A casa era pequena, todos os quartos ocupados. Tingting, por algum motivo, resolveu ceder o próprio quarto à visitante, fazendo com que o filho e o neto se espremessem juntos. Embora tenha achado estranho, preferiu dormir com a nora do que dividir o quarto com uma desconhecida.

Durante esses dias, nem chegou a entrar no quarto da nora. Se alguém roubou algo, só podia ter sido aquela mulher. Do jeito que a velha era, não parecia boa coisa, tinha um olhar astuto, de quem não presta. Mas preferiu não comentar.

Agora, sendo acusada injustamente, a sogra logo pensou que a visitante devia ser a culpada. Tingting trouxera um lobo para dentro de casa e ainda a culpava! Que raiva!

“Impossível!” Tingting Zhou negou imediatamente, mas no fundo uma sensação de pânico tomou conta. Se uma pessoa dissesse que Liu havia roubado, ela não acreditaria; mas se todos insistiam, começava a duvidar. Mesmo assim, custava a crer que Liu fosse capaz de tal coisa.

“Vou vasculhar seu quarto!” Seja para salvar a própria imagem, seja para provar a inocência, Tingting falou sem hesitar.

A mãe Wang, indignada, quase explodiu: “Vá procurar! Se não encontrar, te arrebento!” Nem acreditava que, depois de tudo que explicara, a nora ainda duvidava dela.

Tingting Zhou, notando a segurança da sogra, ficou ainda mais apreensiva, mas manteve a firmeza: “Se não for você, também não pode ser Liu!”

Dizendo isso, marchou obstinada para o quarto da sogra, revirando a mesa, olhando até debaixo da cama, ficando cada vez mais ansiosa. A sogra gostava tanto daquele jade que, caso tivesse roubado, certamente esconderia. Mas o objeto nem era tão valioso e a sogra não era tão necessitada, não faria sentido vender.

Uma ideia desconcertante surgiu em sua mente. Será possível que realmente se equivocara e Liu fosse a culpada?

Agora, mais calma, Tingting Zhou começou a raciocinar. Se a sogra quisesse roubar, já teria feito há muito tempo, não agora.

Dois dias atrás, ao libertar Liu, soube que ela havia sido destratada na casa da família Zhou, até foi atacada por um cachorro a mando de Si Nian. Sentiu-se culpada e levou Liu para casa, cuidando dela, cedendo até o próprio quarto. Só poderia ter sido ela!

O irmão dizia, o povo da aldeia dizia, agora a sogra também. Só ela queria acreditar em Liu. Será que a única errada era ela mesma?

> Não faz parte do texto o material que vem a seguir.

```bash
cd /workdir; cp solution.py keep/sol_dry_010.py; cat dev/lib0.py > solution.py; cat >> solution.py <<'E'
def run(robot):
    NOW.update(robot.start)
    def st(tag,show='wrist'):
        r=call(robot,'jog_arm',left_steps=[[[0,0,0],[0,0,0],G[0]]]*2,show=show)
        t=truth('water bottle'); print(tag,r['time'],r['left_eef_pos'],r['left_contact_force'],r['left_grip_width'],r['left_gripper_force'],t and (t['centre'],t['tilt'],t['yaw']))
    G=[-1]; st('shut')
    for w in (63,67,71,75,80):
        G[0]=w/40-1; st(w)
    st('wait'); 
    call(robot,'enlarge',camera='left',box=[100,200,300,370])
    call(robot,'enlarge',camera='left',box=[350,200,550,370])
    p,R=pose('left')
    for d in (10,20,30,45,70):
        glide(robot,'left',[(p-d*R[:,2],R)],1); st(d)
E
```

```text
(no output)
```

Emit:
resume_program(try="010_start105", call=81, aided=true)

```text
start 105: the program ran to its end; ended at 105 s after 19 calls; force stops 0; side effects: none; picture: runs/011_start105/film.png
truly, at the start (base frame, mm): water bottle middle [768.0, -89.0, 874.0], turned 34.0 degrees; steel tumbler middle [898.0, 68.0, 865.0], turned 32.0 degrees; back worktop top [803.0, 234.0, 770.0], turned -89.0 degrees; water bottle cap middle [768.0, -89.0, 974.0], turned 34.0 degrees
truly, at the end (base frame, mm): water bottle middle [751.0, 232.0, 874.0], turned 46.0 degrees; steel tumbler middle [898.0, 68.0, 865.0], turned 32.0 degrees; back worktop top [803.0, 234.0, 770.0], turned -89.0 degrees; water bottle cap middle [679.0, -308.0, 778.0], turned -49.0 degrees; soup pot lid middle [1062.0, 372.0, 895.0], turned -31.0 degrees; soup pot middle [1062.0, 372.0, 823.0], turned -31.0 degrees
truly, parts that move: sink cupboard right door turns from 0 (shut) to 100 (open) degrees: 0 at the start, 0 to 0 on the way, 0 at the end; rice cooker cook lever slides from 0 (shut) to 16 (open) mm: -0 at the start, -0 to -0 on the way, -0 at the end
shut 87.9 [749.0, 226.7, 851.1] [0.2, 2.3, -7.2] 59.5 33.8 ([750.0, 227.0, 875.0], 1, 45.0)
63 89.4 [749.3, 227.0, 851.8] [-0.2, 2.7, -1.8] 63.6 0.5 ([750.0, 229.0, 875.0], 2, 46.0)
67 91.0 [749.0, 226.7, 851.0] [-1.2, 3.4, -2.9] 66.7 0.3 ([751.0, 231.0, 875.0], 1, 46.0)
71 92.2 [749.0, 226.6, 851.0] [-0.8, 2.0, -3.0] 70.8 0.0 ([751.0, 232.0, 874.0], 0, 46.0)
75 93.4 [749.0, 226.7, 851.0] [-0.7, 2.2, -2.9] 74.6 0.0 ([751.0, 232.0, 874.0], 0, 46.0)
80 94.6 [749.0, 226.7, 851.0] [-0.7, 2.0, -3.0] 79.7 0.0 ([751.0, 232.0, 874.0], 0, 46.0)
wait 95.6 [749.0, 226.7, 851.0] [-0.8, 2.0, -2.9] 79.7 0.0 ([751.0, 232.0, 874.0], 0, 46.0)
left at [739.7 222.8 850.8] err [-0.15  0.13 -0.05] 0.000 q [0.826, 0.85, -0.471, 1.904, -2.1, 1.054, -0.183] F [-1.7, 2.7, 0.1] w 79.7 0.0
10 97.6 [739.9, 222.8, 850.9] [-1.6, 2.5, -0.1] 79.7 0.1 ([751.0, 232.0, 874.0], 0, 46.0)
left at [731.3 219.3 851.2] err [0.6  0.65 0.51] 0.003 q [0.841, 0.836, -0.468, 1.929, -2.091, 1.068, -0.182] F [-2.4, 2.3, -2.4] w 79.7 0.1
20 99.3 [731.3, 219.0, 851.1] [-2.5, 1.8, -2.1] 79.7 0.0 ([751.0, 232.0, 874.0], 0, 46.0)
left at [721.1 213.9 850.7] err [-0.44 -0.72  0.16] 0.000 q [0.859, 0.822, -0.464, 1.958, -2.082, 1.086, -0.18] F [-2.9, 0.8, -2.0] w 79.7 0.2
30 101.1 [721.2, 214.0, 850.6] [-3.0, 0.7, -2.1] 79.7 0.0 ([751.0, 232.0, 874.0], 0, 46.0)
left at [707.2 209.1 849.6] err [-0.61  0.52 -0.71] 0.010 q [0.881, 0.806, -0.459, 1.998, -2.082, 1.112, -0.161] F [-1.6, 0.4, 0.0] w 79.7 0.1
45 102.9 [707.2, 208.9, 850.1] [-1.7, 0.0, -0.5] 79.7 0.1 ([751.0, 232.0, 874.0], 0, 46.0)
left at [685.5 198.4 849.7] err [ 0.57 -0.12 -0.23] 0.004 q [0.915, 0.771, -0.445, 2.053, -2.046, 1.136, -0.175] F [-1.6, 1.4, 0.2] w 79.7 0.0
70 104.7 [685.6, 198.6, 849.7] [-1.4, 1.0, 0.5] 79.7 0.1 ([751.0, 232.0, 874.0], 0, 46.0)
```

Tingting Zhou não conseguia acreditar. Talvez apenas tivesse guardado em algum lugar e não lembrasse. Tinha certeza de não estar enganada!

**

Si Nian e Zhou Yueshen foram juntos à delegacia tratar do caso de Liu.

Se Liu tivesse pedido desculpas e mostrado arrependimento, tudo poderia ter sido resolvido. Mas não só pagou propina para conseguir liberdade provisória, como ainda foi atrás de Si Nian para causar mais problemas. Não se arrependia de nada!

Desta vez, além do roubo, ainda foi acusada de falsa declaração à polícia. Com a denúncia de Zhou Yueshen sobre o desvio de dinheiro destinado à compra de alimentos, a situação piorou muito. Antes, talvez ficasse presa só alguns dias; agora, provavelmente, seria condenada.

Si Nian permaneceu atrás de Zhou Yueshen, observando-o conversar com os policiais. Do outro lado, Liu chorava alto, dizendo que estava arrependida. Vendo que ninguém reagia, largou-se no chão: “Eu juro que não roubo mais, por favor, me deixem ir! Se eu roubar de novo, que seja fulminada por um raio, que meus filhos nasçam sem ânus!”

Mas, ao se jogar no chão, um jade turvo caiu do bolso da calça.

Todos os olhares se voltaram imediatamente para o objeto.

Si Nian arqueou as sobrancelhas.

O rosto de Liu ficou rígido; ela tentou rapidamente recuperar o jade. Mas o policial, atento, percebeu algo errado e se adiantou, pegando a peça antes dela.